Musk obviously doesn’t know this, but real reporters don’t take the word of others as gospel at all. They check the facts before publishing them. The basic journalistic principles of truth, public service and independence never change, regardless of delivery method. When they make mistakes, they correct them transparently.

Traditional newspaper companies operate the largest and most trusted newsrooms in communities around the world. They post hundreds of new and unique stories online every day, about real people and events, verifiable to anyone who wants to dig into the facts. “Internet” does not send reporters to the city hall, nor does it assign photographers to get pictures of the perpetrators’ walks and house fires.

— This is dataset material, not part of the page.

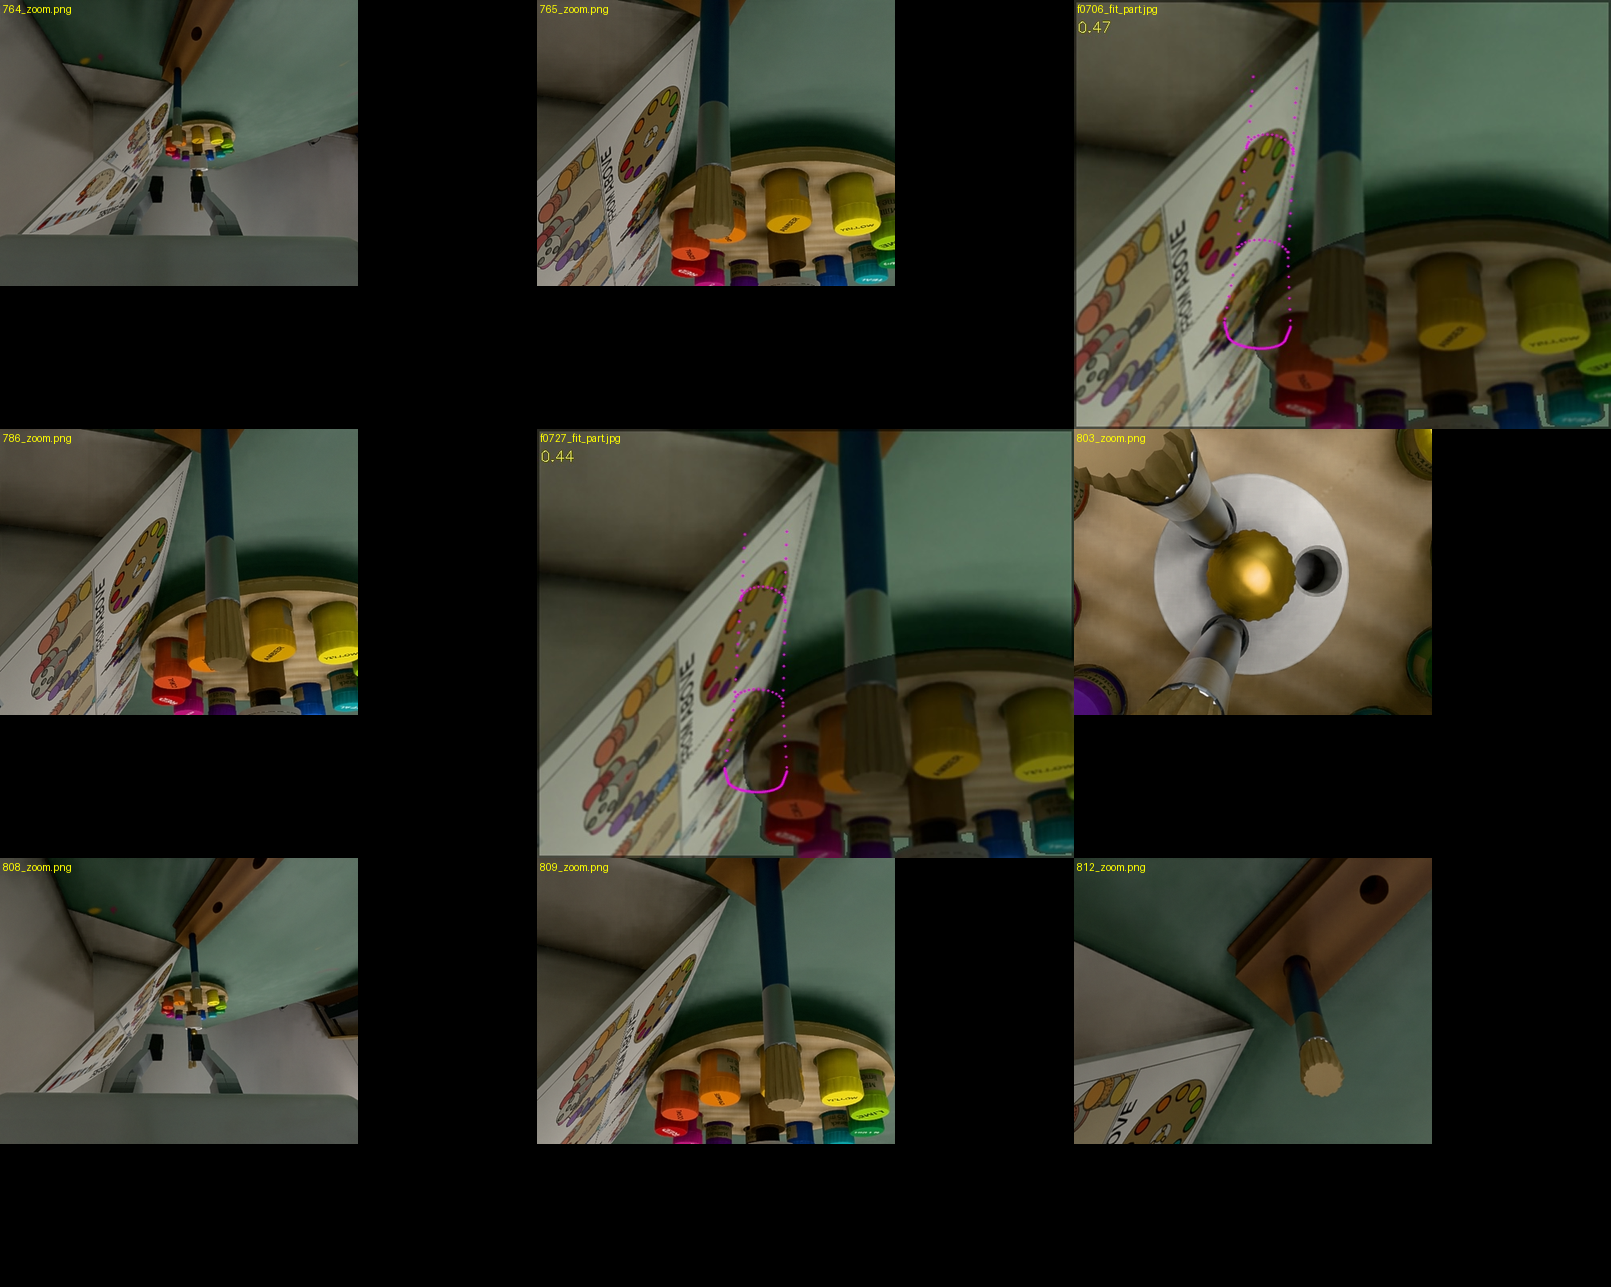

And any digital-native news source worth paying attention to focuses its reporting on exactly the same practices and ethics as any other reputable newsroom.

Those newsrooms employ editors, whose important job is to make sure that what they publish is accurate and fair. The credibility of a journalistic company is its greatest value. If you lie repeatedly, and your audience cares, they won’t stick around. The Founding Fathers were clear that they believed that a free and independent press is crucial to the functioning of a democracy.

Twitter causes a strange kind of brain rot: the more time you spend on it, the more important it seems than it really is. Part of that reality-bending effect is that, as the most time-based social network, it’s been the platform of choice for politicians, journalists, and plenty of celebrities for several years (although that may be changing as Musk reinstates users). Nazis, abusers and other scoundrels who earned their banishment under previous ownership).

And as editors of any outlet know, keeping the inherently fractious nature of human beings at bay is a never-ending task. Newspaper letter column editors have worked for decades to keep trolls and liars out of their pages. Exponentially multiply that difficult task and add anonymity to the mix, and you’ll see why social media moderation is such a pain in the ass.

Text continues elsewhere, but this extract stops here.